Dopo le veementi polemiche del cap.9° tra i farisei e il cieco guarito, Gesù si preoccupa di coloro che, come l’ex-cieco, credono in Lui, nonostante l’opposizione dei capi giudei; ed utilizza un’immagine assai nota nella cultura biblica del tempo: quella del pastore che guida il suo gregge (= coloro che appunto credono in Lui, come il cieco nato)
La simbolica del pastore e del gregge affonda le sue radici nell’Antico Testamento. Jahvè è il pastore che fa pascolare il suo gregge (Isaia 40,11) e nel corso della storia lo affida successivamente ai suoi servi Abramo, Mosè, Giosuè, i Giudici e i re di Israele. Questi ultimi però spesso e volentieri non svolgono adeguatamente il loro compito e allora Ezechiele pronuncia il famoso oracolo: “Guai ai pastori di Israele, che pascono se stessi!…….Ecco, io stesso cercherò le mie pecore e ne avrò cura………Ricondurrò all’ovile la pecora smarrita; fascerò quella ferita e curerò quella malata….Susciterò per loro un pastore che le pascerà…….” (Ezechiele 34).
Gesù definisce se stesso come il vero Pastore (suscitato dal Padre), che finalmente si prende cura con amore del gregge di Israele. Sembra proprio di vedere realizzata in Lui la stupenda immagine di Isaia 40,11: “Come un pastore egli fa pascolare il gregge e con il suo braccio lo raduna; porta gli agnellini sul petto e conduce dolcemente le pecore madri.”
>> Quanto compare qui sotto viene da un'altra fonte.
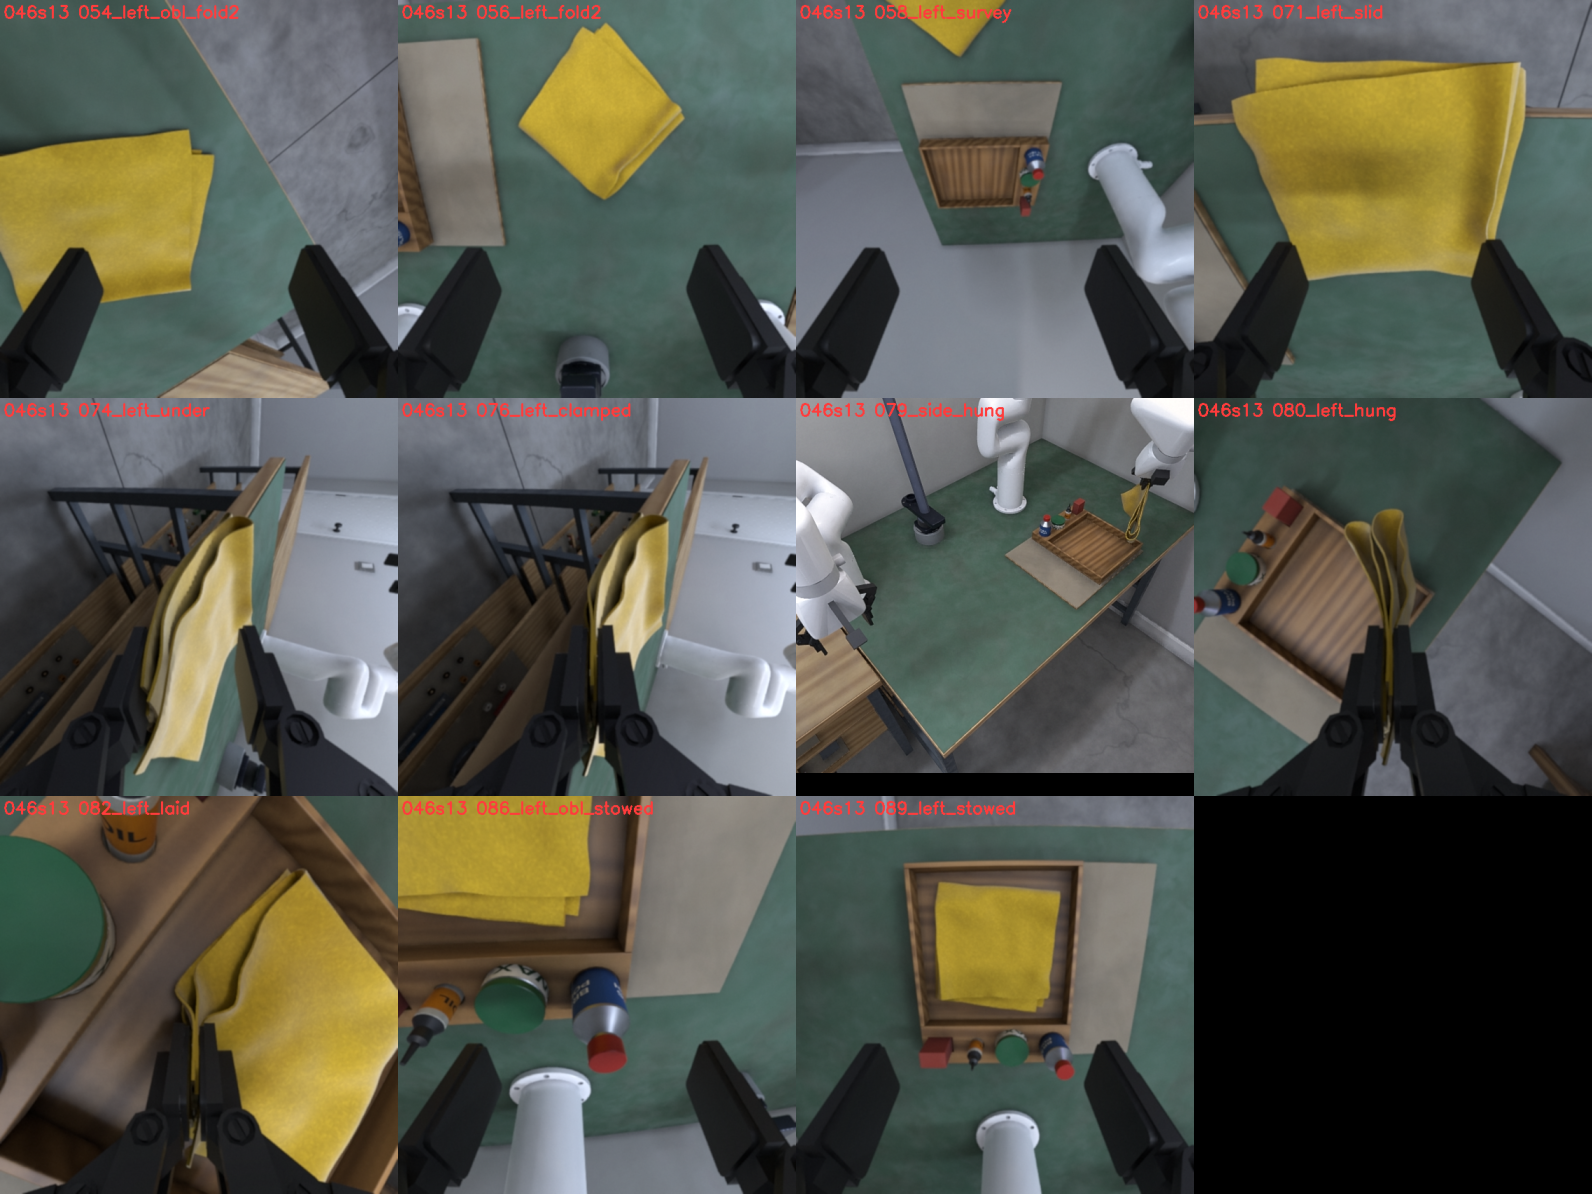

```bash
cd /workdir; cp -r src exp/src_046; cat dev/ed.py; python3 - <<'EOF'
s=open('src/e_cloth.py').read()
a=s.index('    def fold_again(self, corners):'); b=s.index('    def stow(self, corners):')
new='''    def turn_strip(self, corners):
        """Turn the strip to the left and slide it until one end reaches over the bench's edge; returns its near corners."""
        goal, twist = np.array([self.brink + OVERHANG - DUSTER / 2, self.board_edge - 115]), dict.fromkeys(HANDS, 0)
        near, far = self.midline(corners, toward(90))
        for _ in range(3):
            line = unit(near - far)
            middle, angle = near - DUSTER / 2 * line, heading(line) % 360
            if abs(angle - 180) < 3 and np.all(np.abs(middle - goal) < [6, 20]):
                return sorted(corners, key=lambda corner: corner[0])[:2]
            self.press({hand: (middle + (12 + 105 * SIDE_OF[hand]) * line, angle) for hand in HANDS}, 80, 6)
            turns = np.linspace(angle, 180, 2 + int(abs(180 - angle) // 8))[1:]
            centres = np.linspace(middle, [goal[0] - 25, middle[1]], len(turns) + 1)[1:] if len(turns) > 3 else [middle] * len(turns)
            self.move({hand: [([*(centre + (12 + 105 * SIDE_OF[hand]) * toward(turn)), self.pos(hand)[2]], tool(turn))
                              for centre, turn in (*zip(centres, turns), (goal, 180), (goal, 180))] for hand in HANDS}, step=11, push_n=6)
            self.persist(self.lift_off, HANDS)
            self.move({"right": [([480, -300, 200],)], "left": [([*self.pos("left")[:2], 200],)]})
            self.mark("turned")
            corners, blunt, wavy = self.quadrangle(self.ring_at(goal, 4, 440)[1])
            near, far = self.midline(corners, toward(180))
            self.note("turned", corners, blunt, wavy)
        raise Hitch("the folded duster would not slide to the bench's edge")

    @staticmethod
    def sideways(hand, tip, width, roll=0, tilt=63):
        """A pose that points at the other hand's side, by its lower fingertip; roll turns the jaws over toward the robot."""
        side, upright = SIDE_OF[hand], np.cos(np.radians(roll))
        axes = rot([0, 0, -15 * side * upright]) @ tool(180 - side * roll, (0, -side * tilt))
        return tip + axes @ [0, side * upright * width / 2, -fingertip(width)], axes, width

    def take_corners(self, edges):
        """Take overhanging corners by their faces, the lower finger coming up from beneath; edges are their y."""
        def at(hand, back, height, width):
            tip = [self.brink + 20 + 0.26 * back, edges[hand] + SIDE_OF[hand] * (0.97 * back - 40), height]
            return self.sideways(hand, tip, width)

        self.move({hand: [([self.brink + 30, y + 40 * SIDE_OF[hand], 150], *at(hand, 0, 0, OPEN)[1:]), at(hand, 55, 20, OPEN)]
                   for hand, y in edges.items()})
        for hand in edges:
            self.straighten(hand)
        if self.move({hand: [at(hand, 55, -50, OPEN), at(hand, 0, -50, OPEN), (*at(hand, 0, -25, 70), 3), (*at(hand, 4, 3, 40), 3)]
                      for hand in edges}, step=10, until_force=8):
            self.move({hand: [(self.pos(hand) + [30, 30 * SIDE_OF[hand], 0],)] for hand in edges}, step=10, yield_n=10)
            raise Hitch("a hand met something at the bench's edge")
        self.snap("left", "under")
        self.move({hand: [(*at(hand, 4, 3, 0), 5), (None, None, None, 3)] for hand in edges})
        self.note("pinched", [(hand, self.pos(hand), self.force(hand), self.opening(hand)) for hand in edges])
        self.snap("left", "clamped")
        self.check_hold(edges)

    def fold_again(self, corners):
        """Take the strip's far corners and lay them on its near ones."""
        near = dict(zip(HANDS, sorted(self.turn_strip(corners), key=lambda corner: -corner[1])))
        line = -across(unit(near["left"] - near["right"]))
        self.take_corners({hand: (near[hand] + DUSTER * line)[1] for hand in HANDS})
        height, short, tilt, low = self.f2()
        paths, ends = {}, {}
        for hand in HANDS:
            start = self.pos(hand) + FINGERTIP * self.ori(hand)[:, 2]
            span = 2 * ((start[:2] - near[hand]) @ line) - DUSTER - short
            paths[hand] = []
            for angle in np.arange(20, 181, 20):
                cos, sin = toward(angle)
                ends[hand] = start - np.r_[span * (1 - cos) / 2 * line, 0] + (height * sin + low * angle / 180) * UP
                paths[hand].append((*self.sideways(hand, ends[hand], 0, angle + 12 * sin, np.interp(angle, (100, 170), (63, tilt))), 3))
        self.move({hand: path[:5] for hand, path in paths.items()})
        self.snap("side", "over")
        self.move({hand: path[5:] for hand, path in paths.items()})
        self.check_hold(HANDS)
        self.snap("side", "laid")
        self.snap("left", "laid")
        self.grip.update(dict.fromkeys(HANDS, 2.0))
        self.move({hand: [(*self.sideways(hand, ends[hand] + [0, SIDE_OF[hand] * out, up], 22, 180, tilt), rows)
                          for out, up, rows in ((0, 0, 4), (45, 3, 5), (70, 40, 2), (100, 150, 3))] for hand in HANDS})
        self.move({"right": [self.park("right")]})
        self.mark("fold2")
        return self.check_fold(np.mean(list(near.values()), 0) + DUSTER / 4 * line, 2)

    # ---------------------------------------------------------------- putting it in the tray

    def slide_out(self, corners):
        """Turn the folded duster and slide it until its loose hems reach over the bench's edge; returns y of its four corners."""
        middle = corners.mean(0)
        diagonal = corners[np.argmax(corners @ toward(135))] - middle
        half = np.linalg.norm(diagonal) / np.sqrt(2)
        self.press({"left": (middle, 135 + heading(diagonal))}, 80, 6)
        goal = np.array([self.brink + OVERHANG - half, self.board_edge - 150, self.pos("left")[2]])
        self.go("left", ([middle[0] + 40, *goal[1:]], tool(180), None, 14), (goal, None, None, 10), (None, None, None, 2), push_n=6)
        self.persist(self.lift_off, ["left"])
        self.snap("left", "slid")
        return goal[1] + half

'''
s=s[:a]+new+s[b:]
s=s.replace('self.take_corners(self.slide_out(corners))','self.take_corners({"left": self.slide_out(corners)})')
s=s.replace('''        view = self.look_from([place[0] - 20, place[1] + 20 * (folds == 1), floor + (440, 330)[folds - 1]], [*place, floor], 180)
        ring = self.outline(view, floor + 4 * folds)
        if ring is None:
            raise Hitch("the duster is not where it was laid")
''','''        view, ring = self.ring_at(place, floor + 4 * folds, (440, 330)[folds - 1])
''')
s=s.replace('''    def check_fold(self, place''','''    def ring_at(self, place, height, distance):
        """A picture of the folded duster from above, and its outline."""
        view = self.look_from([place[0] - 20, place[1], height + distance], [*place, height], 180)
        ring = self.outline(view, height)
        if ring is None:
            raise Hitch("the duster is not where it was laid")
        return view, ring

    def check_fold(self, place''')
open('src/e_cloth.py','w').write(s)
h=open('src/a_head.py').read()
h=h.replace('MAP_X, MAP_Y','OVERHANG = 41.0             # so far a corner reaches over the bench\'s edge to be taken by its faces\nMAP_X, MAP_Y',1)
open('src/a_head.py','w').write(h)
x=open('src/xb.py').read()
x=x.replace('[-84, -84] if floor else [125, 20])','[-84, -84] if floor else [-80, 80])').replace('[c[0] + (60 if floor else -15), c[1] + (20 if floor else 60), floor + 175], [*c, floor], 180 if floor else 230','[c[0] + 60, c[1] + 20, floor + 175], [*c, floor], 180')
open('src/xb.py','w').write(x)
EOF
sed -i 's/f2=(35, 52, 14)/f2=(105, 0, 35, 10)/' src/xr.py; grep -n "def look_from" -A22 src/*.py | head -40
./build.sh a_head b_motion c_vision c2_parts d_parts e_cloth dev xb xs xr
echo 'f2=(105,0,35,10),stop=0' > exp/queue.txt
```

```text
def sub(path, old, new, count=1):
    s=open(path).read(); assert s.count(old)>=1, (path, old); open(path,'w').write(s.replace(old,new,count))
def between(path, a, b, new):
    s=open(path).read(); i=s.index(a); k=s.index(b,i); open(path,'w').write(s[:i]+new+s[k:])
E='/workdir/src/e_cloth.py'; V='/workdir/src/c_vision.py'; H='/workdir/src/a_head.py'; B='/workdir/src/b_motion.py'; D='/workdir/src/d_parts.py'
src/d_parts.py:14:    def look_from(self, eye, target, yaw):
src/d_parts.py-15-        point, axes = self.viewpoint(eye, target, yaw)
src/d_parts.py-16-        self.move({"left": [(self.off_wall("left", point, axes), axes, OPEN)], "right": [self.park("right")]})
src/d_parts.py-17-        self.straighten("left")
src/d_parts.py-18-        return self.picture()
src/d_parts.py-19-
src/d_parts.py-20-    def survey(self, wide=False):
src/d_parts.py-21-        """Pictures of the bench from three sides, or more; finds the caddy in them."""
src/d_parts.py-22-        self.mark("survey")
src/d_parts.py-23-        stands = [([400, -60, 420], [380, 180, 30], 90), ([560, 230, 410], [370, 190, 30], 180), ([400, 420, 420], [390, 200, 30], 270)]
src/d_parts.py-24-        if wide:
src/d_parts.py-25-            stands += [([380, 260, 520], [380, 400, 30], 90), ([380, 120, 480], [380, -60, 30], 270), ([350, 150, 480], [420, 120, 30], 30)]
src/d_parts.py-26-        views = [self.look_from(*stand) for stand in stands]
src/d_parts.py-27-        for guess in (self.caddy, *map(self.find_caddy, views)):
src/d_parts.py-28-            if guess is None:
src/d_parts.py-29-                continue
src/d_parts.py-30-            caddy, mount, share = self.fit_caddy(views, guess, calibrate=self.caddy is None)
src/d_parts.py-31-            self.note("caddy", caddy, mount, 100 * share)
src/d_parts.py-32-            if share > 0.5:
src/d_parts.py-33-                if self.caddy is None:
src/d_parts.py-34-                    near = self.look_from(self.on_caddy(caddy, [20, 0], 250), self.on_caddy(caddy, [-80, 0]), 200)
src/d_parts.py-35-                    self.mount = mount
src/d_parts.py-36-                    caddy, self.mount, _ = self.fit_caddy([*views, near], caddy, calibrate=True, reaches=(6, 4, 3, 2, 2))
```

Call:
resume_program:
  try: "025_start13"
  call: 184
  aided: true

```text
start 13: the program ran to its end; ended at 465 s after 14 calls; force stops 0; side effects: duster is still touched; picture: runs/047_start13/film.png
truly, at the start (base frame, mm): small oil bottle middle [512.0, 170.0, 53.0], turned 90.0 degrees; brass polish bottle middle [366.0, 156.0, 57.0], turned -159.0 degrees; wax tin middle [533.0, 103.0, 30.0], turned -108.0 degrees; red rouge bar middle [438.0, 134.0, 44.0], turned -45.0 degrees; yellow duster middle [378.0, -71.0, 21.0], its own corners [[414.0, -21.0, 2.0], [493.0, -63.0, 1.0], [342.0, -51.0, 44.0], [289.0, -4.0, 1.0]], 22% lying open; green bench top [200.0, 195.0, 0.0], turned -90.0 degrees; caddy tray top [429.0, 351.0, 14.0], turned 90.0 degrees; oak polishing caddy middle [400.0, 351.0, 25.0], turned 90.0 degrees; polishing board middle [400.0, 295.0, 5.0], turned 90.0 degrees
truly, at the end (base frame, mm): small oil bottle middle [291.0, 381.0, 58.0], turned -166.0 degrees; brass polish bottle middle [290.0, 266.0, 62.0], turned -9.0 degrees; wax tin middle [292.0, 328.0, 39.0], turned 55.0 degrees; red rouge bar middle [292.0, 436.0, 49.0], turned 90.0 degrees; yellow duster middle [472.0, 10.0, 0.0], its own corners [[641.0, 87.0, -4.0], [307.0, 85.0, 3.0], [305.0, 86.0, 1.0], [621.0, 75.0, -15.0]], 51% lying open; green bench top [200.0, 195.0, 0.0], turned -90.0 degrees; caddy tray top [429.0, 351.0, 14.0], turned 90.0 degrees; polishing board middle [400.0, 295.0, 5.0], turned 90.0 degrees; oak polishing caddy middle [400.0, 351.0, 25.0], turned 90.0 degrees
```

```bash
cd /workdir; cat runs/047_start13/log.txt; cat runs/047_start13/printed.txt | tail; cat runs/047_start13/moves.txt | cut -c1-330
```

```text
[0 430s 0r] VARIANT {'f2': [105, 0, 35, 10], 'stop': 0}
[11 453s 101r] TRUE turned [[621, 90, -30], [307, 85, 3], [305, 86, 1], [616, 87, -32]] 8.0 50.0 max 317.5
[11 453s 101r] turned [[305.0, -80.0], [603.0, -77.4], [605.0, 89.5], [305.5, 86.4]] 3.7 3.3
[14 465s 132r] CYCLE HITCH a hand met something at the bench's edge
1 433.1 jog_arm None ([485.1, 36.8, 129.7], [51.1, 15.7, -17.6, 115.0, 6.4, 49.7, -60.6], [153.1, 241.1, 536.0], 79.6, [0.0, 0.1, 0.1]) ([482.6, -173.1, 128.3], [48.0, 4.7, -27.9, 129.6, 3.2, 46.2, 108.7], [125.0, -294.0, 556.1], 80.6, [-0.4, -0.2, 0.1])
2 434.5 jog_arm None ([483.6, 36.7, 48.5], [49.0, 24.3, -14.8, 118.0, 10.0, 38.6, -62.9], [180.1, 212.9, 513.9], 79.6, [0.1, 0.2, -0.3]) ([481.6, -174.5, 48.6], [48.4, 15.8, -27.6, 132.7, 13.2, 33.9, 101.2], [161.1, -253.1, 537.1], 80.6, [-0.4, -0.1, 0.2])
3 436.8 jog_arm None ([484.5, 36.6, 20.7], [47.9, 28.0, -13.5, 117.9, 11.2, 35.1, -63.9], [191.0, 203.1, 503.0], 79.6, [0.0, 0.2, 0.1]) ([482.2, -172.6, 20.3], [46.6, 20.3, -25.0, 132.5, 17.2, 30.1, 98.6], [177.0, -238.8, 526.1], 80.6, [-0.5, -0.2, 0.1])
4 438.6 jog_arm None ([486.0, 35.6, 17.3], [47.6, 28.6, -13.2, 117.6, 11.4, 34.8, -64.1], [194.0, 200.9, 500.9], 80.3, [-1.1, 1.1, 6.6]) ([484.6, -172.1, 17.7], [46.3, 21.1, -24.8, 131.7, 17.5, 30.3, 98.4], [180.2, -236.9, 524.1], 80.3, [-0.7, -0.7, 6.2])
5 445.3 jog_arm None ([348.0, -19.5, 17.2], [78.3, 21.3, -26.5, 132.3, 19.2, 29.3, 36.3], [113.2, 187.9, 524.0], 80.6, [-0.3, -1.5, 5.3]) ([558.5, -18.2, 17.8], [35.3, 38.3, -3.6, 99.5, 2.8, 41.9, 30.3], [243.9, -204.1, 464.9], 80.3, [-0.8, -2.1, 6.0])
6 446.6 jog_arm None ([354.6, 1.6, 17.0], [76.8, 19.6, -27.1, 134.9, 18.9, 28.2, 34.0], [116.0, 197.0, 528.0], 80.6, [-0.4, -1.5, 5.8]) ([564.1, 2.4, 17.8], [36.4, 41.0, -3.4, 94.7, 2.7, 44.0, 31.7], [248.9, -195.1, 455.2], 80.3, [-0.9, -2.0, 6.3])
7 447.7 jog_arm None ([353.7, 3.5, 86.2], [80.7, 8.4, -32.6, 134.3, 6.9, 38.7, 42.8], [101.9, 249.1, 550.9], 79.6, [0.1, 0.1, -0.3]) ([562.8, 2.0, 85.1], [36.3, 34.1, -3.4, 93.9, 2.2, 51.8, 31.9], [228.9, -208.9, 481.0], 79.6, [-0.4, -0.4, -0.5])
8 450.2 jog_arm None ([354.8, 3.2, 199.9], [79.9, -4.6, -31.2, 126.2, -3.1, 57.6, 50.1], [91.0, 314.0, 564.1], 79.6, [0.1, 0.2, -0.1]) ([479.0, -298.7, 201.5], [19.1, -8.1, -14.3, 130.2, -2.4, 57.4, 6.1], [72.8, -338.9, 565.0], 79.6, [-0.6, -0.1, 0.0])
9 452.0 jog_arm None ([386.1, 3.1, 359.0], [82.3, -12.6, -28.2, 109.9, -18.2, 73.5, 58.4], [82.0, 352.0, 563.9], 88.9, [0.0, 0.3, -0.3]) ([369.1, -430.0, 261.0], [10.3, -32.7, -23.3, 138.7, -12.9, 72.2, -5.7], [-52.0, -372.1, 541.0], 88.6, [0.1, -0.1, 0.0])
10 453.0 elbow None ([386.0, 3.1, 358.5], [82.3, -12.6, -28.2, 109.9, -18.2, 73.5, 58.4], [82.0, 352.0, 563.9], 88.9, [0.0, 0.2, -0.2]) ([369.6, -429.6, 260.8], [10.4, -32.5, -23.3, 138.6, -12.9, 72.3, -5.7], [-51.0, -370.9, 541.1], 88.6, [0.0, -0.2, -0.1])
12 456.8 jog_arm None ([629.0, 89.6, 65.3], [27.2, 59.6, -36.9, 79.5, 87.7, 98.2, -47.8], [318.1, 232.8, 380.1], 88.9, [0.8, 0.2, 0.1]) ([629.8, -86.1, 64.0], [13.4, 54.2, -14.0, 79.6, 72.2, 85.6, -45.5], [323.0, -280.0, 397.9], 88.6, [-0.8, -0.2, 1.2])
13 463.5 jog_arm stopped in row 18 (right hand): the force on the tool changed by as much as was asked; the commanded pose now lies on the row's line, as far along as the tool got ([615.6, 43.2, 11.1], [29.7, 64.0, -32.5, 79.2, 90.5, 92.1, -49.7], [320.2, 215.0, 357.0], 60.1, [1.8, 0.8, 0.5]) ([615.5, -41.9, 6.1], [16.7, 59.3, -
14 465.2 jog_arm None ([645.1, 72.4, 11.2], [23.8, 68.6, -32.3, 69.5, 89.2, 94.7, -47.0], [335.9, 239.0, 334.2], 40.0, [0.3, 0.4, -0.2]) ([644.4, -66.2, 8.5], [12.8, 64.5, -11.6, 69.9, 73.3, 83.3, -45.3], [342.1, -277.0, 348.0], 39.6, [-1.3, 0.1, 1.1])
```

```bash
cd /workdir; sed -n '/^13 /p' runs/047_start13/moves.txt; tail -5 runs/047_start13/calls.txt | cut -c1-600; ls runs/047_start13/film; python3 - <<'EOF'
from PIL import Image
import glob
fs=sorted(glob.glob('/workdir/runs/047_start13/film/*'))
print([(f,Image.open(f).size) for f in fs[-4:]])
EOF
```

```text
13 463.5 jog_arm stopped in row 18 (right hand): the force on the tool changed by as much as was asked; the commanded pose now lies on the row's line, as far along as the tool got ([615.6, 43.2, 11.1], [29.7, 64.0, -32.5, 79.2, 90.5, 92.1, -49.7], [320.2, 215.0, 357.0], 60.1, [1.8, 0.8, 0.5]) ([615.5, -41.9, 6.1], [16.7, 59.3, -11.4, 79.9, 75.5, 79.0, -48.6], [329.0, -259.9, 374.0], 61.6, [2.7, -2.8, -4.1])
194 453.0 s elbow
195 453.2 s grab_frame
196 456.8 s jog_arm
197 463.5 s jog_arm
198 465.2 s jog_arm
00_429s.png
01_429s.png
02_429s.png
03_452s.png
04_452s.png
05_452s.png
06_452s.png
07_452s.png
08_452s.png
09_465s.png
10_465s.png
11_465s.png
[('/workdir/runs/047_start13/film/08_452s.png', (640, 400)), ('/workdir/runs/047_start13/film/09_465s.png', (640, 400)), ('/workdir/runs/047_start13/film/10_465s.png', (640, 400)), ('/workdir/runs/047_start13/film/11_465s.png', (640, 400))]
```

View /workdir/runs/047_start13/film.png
A differenza di ladri e briganti, cui non importa nulla delle pecore, Egli ben conosce quelle che gli appartengono ed esse ascoltano la sua voce.
Per capire quest’ultima immagine, tratta da una situazione allora usuale ma per noi peregrina, può essere utile ricordare che al calare delle tenebre i pastori conducevano i loro greggi in un grande recinto comune, custodito da un guardiano, per passarvi la notte; al mattino ogni pastore gridava il suo particolare richiamo e le pecore, riconoscendone la voce, lo seguivano fiduciosamente fuori dal recinto senza minimamente sbagliare.
“Tutti coloro che sono venuti prima di me, sono ladri e briganti; ma le pecore non li hanno ascoltati.” (v.8) Fuor di metafora, chi sono questi ladri e briganti? Con ogni probabilità tutti coloro che sono venuti per compiere una missione opposta a quella di Cristo. Tale opposizione non si limita al passato, ma include anche il presente della missione di Gesù e il futuro. Le pecore si susseguono nel corso dei secoli e Gesù rimane sempre il loro unico pastore.
“Io sono la porta delle pecore” (v.7).
Nei vv.7-10 Gesù riprende la “paroimìa” precedente e la sviluppa con una nuova immagine: quella della “porta”, che sostituisce l’immagine del “pastore”. Se prima Gesù era il “pastore” che entrava per la porta, ora diventa egli stesso la “porta”, cioè il passaggio, l’unico autentico passaggio alla salvezza.
L’affermazione è ripresa al v.9, con l’aggiunta di: “se uno entra attraverso di me, sarà salvato; entrerà e uscirà e troverà pascolo”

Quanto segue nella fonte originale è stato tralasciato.